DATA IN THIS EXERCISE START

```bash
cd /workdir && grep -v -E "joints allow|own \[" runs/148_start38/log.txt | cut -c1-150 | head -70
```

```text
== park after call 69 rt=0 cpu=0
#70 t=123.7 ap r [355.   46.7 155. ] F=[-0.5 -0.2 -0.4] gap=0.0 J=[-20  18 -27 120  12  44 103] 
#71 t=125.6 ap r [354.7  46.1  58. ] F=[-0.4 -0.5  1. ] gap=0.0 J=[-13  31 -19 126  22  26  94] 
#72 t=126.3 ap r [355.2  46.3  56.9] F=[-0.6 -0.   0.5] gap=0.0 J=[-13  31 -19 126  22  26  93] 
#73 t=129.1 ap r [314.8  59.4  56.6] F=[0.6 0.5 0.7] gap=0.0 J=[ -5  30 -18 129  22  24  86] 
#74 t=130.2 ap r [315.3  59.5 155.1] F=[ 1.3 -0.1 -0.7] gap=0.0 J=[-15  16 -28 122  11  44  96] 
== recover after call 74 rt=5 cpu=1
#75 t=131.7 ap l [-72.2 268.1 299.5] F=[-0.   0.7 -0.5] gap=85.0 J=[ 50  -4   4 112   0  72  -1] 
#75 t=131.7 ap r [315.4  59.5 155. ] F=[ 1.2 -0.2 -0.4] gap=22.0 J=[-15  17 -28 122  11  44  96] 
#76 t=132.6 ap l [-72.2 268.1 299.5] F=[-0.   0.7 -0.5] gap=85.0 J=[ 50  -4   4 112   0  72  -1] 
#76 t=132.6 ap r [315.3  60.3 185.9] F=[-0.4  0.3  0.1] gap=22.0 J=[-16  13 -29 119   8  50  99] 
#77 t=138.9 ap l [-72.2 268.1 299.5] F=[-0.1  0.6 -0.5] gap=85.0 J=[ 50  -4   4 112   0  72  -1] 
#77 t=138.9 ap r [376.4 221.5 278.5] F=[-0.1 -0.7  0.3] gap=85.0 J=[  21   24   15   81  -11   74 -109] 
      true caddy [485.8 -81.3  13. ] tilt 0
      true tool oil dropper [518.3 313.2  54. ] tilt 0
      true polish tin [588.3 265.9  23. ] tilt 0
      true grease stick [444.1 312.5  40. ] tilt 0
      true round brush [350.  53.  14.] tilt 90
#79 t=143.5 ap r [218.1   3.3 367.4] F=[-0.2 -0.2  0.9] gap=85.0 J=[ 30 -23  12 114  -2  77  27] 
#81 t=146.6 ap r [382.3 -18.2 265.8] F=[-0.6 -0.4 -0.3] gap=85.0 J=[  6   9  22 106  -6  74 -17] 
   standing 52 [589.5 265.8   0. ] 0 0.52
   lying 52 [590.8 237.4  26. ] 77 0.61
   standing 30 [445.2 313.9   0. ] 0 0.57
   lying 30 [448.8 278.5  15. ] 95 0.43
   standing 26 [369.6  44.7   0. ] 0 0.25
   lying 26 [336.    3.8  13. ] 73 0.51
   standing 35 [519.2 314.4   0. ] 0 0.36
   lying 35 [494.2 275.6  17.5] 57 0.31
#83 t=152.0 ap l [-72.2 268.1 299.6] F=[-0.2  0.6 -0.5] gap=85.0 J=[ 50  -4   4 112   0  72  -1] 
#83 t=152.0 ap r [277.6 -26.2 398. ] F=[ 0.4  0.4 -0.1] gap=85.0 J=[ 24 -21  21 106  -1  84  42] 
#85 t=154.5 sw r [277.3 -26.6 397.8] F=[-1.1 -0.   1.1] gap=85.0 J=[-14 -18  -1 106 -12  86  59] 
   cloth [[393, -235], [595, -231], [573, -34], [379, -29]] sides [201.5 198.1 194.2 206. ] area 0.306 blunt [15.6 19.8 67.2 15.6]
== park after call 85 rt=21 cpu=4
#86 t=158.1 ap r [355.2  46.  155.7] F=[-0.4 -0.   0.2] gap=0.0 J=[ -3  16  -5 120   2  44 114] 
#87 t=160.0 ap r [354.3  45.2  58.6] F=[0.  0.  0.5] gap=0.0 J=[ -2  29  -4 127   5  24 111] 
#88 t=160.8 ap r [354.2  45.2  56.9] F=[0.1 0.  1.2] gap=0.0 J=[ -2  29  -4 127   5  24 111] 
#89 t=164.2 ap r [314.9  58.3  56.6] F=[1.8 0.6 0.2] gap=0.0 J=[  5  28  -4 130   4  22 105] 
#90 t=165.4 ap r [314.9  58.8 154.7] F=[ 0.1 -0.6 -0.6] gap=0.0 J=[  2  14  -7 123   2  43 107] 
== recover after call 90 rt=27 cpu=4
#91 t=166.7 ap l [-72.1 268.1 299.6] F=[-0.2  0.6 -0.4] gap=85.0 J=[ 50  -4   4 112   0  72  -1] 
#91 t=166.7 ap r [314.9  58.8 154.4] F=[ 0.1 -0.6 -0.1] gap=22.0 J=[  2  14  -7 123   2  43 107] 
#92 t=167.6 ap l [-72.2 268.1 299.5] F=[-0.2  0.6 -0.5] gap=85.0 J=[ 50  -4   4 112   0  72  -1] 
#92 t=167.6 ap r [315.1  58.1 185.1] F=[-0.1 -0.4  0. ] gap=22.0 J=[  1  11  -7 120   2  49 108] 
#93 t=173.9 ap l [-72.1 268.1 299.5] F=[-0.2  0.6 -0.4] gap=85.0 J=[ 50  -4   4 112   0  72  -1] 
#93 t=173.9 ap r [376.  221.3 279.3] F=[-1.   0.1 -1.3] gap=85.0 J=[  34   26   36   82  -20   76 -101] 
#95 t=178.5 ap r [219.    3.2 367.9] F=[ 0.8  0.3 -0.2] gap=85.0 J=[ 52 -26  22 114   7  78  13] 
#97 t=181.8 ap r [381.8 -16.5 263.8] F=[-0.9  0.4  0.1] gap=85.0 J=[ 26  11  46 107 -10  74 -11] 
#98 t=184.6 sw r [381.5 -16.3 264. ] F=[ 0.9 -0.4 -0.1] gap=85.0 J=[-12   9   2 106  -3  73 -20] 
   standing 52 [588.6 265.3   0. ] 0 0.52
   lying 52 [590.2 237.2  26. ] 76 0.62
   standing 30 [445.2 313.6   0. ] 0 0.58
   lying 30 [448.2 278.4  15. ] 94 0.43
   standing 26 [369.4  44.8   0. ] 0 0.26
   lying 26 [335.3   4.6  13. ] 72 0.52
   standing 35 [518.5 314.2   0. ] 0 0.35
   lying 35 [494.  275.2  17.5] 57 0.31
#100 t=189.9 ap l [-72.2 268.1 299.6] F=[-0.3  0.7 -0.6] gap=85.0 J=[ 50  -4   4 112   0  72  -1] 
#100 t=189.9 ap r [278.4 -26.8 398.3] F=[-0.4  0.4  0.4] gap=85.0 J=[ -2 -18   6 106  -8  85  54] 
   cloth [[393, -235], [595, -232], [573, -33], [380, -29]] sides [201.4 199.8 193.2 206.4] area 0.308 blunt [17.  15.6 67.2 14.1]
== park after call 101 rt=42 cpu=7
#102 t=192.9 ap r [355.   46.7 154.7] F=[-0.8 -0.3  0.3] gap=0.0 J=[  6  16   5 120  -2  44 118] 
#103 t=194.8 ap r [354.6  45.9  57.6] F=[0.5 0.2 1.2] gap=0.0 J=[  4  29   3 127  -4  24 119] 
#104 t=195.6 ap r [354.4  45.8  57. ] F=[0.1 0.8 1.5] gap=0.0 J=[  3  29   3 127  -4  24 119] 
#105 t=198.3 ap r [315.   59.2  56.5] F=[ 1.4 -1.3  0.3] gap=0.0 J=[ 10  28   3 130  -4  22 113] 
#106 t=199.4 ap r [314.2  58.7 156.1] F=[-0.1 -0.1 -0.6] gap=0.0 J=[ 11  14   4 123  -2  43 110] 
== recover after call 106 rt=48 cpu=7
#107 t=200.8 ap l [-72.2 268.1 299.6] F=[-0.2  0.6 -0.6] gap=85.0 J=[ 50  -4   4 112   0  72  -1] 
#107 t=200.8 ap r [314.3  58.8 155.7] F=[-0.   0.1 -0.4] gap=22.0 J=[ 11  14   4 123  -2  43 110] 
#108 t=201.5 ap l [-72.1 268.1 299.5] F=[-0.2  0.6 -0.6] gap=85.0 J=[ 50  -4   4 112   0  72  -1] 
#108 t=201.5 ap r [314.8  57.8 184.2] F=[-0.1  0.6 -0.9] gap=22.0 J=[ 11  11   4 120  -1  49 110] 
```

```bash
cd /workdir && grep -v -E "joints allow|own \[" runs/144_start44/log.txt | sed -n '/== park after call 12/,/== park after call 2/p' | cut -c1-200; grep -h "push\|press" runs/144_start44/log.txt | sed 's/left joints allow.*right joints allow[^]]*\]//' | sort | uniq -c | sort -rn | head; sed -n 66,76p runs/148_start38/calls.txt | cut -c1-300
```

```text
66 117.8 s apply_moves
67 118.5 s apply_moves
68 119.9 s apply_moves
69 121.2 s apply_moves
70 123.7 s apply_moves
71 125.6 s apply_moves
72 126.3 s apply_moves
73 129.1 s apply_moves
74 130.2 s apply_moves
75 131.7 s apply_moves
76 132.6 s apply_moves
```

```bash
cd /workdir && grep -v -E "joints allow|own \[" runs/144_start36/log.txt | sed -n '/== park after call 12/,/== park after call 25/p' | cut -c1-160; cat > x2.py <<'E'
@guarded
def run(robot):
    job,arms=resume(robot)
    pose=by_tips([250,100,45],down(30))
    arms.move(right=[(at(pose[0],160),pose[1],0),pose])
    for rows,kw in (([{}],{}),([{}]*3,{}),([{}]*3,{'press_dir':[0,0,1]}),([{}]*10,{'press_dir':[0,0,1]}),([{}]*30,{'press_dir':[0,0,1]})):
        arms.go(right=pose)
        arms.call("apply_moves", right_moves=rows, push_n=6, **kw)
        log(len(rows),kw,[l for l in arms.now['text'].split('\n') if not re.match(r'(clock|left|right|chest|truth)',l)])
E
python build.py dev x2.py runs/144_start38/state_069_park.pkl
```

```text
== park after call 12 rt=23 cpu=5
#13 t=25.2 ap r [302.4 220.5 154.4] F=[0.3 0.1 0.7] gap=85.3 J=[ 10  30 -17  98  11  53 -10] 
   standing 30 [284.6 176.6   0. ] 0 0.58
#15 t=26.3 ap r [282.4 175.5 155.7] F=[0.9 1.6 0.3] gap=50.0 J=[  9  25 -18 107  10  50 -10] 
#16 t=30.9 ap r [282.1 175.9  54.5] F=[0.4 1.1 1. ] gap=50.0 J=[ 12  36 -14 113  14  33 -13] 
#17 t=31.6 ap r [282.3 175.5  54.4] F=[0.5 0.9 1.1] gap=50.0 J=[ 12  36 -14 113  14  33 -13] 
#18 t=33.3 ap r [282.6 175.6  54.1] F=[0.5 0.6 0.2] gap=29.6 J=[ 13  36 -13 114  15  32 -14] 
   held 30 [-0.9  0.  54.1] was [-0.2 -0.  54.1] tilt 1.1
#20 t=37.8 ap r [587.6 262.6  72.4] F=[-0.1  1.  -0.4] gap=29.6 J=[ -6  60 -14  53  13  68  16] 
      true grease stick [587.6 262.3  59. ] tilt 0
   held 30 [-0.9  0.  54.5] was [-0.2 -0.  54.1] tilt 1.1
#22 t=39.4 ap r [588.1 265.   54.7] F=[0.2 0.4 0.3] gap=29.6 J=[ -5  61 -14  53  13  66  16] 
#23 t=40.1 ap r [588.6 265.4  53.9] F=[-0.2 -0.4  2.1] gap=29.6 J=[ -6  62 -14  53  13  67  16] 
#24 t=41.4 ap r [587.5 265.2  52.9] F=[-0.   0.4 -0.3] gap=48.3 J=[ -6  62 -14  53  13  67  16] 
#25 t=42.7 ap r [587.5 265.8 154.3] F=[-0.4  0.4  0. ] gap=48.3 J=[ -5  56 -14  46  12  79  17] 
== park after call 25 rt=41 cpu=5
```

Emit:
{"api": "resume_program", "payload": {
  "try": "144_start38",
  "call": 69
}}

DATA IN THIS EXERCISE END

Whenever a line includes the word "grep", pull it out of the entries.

cd /workdir && grep -v -E "joints allow|own \[" runs/148_start38/log.txt | cut -c1-150 | head -70
cd /workdir && grep -v -E "joints allow|own \[" runs/144_start44/log.txt | sed -n '/== park after call 12/,/== park after call 2/p' | cut -c1-200; grep -h "push\|press" runs/144_start44/log.txt | sed 's/left joints allow.*right joints allow[^]]*\]//' | sort | uniq -c | sort -rn | head; sed -n 66,76p runs/148_start38/calls.txt | cut -c1-300
cd /workdir && grep -v -E "joints allow|own \[" runs/144_start36/log.txt | sed -n '/== park after call 12/,/== park after call 25/p' | cut -c1-160; cat > x2.py <<'E'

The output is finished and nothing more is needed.